Wei Shu Qin, Leduc Valérie, Potter Brian, Paradis Gilles, Ayoub Aimina, Healy-Profitós Jessica, Maniraho Amanda, Lewin Antoine, Auger Nathalie
Department of Obstetrics and Gynecology, University of Montreal, Montreal, Quebec, Canada.
Bureau d'information et d'études en santé des populations, Institut national de santé publique du Québec, Montreal, Quebec, Canada.
Int J Cancer. 2025 Nov 15;157(10):2025-2032. doi: 10.1002/ijc.70025. Epub 2025 Jun 25.

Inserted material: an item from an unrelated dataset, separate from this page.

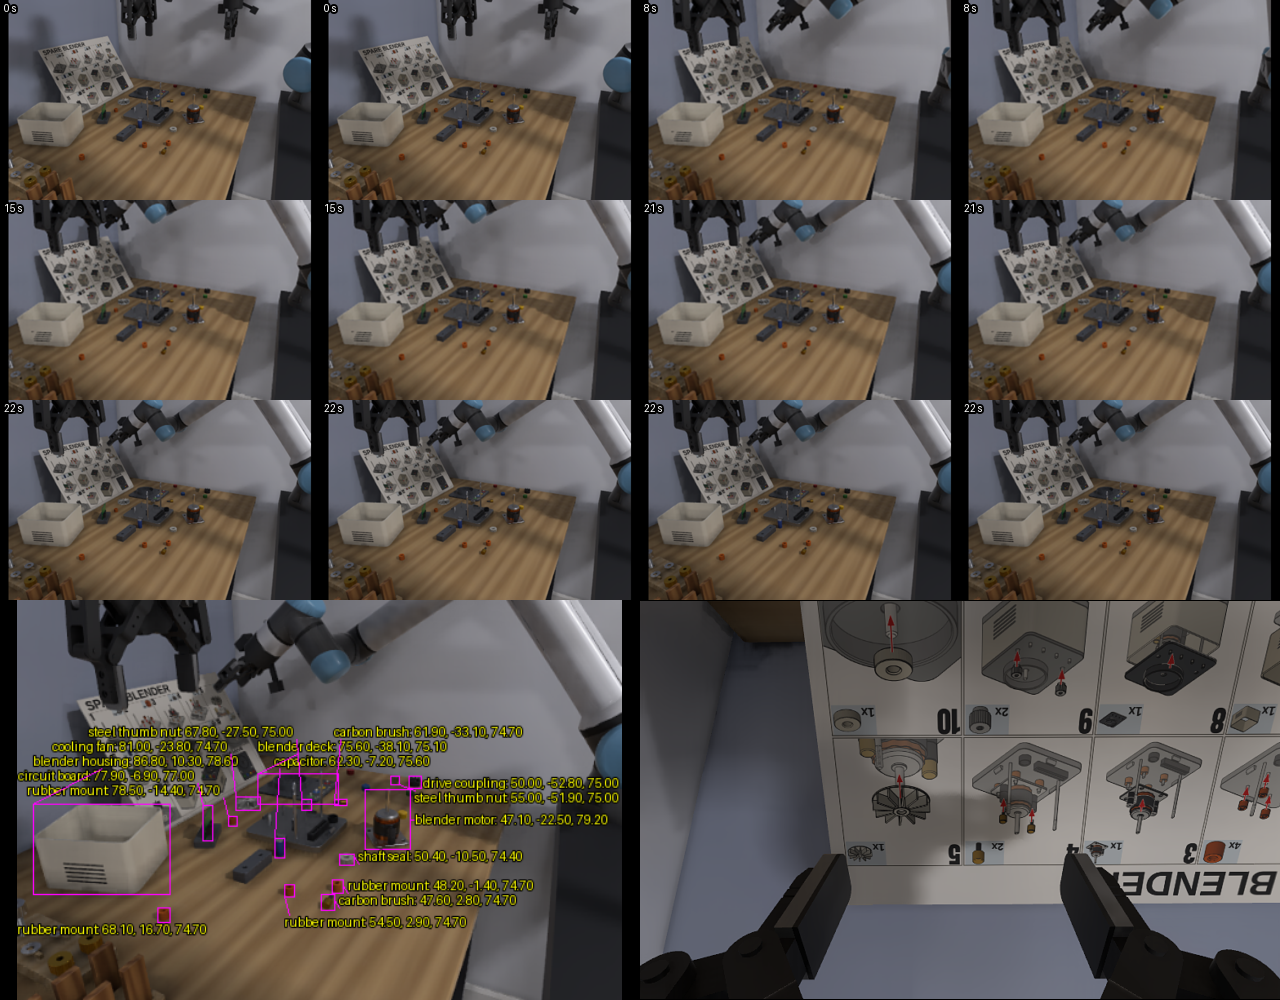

Patients with preeclampsia have a reduced risk of breast cancer, but it is not clear if the protective effect extends to all types of breast tumors. Our objective was to determine the association of preeclampsia with ductal, lobular, and other breast cancer histology. We conducted a longitudinal cohort study of 1,459,716 patients who had pregnancies between 1989 and 2022 in Quebec, Canada. The main exposure measure was preeclampsia. The outcome was breast cancer, including ductal, lobular, and other histological subtypes diagnosed up to 34 years after childbirth. We included in situ, localized invasive, and metastatic breast cancer. We used Cox regression models to estimate hazard ratios (HR) and 95% confidence intervals (CI) for the association between preeclampsia and breast cancer histology, adjusted for maternal characteristics. Patients with preeclampsia had a lower incidence of breast cancer than patients without preeclampsia (82.1 vs. 111.7 per 100,000 person-years). Preeclampsia was associated with a 16% lower risk of breast cancer compared with no preeclampsia (HR 0.84, 95% CI 0.79-0.89), including a 14% lower risk of ductal (HR 0.86, 95% CI 0.81-0.93) and 31% lower risk of lobular tumors (HR 0.69, 95% CI 0.55-0.87). The protective association was present for in situ, localized invasive, and metastatic breast tumors. Preeclampsia was not associated with mucinous, medullary, papillary, or other breast cancer histology. We conclude that patients with preeclampsia are less likely to develop ductal and lobular breast cancer than patients with normotensive pregnancies, but do not have a reduced risk of other types of breast cancer.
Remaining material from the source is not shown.